All in all, the update wasn’t anything to panic about, but the odds of a 50bps move from the Fed next week are now negligible. Goodbye 50. We hardly knew ye.




“At this point, I don’t care which side you take.”
Oh my, that is SO hurtful.
50 is gone. Too bad. Risk of a hard landing just went up. Real rates are roughly 3%. That’s too high. The fomc is looking in the rear view mirror. I hope we don’t get the orange felon back behind the resolute desk as a result.
Still 50/50 on 50
I don’t really understand (have theories) why the real-world slump in rents failed to show up in the CPI data, but I think it may be too late now. Apartment new rents are bottoming in the regions hardest-hit by new supply, and apartment renewal rents are rising at +MSD%. New supply has peaked and with starts low, new supply will decline for the next two years. As for rental houses, their supply never surged, new rents never went negative YOY and renewals are +MSD%. Market positive on rent growth prospects – see residential REIT charts.

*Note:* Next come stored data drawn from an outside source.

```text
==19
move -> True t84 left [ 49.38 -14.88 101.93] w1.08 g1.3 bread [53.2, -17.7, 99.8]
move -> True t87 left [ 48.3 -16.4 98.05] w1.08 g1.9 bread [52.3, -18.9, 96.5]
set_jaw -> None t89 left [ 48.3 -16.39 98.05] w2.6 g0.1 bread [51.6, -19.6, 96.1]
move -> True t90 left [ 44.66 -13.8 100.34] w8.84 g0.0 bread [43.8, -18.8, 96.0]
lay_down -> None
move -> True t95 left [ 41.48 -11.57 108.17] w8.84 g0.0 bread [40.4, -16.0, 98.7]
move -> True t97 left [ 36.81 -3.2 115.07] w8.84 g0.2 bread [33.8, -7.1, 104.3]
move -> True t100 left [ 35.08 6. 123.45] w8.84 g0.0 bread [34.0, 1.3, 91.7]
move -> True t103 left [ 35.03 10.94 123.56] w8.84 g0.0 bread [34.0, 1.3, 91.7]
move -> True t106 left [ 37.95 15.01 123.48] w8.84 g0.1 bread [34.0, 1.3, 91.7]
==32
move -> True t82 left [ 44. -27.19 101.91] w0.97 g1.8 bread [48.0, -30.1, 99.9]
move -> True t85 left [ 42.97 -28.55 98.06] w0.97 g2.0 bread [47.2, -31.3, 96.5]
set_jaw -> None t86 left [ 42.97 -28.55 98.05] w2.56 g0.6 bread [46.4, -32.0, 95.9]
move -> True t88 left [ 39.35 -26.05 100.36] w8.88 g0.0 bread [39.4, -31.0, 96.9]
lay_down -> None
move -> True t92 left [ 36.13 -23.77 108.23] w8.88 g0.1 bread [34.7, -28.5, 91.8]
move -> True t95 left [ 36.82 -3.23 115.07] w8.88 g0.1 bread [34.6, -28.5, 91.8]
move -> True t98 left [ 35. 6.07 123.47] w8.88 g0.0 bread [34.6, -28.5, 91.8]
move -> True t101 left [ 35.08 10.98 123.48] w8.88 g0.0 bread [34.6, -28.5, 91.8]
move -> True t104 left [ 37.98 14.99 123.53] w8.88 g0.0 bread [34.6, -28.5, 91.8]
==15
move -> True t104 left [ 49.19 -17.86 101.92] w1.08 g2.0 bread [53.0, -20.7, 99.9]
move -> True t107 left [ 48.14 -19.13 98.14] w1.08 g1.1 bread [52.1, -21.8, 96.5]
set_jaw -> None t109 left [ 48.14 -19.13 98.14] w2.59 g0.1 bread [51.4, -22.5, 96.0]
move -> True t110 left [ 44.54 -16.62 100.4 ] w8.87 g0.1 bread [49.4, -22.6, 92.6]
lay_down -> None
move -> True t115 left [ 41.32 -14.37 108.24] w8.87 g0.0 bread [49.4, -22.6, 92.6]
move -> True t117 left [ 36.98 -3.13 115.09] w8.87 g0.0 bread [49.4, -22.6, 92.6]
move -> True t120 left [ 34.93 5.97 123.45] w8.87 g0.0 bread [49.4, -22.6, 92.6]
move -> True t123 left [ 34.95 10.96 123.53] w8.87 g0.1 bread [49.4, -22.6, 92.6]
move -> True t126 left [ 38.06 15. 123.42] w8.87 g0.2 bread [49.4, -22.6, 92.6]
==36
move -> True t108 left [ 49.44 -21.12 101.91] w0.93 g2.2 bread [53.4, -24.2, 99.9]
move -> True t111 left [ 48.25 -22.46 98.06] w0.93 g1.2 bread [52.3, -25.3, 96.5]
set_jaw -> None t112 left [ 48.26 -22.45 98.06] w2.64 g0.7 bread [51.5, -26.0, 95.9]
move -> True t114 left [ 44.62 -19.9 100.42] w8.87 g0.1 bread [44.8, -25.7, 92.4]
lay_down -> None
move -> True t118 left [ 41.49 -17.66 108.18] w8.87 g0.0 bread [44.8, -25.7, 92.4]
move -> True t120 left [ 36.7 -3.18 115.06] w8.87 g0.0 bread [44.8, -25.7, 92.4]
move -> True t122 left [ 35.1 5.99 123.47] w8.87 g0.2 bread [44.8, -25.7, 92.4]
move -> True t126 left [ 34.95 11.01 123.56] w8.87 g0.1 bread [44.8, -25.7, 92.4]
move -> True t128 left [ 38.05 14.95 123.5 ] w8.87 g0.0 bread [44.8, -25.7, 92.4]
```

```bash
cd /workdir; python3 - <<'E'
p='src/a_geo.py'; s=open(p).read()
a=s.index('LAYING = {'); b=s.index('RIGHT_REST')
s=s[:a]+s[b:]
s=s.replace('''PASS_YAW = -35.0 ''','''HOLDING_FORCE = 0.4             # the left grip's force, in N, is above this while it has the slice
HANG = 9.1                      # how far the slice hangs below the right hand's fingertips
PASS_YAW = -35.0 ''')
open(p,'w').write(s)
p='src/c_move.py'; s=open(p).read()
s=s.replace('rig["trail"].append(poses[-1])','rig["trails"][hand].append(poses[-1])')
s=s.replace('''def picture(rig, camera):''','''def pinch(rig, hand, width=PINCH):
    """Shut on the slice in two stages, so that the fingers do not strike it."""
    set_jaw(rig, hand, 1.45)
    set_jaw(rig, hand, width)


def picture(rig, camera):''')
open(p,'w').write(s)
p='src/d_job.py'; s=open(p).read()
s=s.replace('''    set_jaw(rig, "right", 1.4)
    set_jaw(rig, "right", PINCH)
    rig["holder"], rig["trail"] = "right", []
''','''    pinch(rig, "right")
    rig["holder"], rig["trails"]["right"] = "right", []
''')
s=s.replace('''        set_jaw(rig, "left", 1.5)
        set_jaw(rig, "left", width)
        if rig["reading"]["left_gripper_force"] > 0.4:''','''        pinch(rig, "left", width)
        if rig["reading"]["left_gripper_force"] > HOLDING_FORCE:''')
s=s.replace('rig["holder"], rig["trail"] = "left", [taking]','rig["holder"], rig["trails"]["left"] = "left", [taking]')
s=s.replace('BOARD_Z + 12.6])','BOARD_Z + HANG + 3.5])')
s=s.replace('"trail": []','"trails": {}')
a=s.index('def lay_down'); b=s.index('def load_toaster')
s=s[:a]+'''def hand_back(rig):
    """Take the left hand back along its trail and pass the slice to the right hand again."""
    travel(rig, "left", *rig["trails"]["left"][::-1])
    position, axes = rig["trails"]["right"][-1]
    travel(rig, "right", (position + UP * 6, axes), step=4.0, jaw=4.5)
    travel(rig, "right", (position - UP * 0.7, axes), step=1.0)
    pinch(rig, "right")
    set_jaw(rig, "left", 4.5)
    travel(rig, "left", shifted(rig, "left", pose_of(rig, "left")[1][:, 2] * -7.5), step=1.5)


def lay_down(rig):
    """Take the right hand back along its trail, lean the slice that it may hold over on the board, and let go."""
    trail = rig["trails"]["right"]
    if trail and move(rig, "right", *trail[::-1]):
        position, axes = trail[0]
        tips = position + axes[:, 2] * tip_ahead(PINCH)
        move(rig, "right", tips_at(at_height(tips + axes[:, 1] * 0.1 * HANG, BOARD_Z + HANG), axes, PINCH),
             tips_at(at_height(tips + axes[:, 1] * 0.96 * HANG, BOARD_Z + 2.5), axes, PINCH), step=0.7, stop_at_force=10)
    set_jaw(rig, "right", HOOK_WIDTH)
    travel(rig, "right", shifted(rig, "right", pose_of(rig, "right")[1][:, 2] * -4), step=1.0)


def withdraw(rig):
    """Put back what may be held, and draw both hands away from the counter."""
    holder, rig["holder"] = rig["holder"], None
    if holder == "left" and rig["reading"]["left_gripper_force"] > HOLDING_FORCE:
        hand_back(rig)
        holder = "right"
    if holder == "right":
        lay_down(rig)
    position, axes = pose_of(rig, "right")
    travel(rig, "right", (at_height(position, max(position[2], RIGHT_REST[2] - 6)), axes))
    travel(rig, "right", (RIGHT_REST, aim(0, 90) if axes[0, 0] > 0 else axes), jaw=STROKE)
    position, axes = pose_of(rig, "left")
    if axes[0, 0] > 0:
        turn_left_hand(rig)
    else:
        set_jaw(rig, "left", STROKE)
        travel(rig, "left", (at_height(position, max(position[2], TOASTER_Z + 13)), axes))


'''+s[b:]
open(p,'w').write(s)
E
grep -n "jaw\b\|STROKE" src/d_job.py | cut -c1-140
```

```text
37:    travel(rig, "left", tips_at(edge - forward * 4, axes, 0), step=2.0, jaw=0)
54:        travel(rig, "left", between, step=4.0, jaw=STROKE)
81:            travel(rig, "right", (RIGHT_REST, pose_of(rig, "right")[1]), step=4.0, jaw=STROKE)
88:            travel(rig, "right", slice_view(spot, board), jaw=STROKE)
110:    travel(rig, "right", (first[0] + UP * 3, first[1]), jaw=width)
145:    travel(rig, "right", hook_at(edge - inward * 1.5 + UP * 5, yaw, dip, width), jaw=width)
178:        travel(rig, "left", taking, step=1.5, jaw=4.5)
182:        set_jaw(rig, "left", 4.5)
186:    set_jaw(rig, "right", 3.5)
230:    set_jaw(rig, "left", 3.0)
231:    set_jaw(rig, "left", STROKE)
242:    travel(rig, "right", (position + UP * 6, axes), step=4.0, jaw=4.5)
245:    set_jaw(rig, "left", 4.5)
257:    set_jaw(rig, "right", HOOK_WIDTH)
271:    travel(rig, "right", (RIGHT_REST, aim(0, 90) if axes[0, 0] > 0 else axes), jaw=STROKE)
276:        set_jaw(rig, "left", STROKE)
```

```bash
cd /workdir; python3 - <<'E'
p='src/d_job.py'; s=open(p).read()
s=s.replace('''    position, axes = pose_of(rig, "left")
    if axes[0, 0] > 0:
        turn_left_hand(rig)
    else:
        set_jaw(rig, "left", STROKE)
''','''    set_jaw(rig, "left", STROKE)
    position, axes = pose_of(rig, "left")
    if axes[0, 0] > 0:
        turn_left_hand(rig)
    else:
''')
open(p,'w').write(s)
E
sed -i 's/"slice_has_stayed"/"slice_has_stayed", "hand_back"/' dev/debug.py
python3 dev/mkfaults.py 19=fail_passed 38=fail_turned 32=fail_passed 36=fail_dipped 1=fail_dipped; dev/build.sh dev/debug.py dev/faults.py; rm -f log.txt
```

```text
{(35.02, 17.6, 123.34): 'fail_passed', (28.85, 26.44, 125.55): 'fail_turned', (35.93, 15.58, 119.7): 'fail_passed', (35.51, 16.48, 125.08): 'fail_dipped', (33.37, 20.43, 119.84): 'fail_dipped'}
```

If shelter inflation is 5% and everything else 2%, core PCE is 2.5%. Less room for error.
H-Man, agreed that 50 is in the rear view mirror for next week. The speed of the increases will be dictated by what happens in through the end of this years with the NFP number.
As near as I can tell, “rates” are doing whatever they damn please right now, in spite of the Fed.
Maybe the growing projected deficit spending in 2024 is impacting the Fed’s decision on how quickly/how much they want to lower rates.
The CBO has projected the 2024 deficit, as of June, 2024, to be $2.0T compared to the last CBO estimate of $1.6T (February 2024 projection).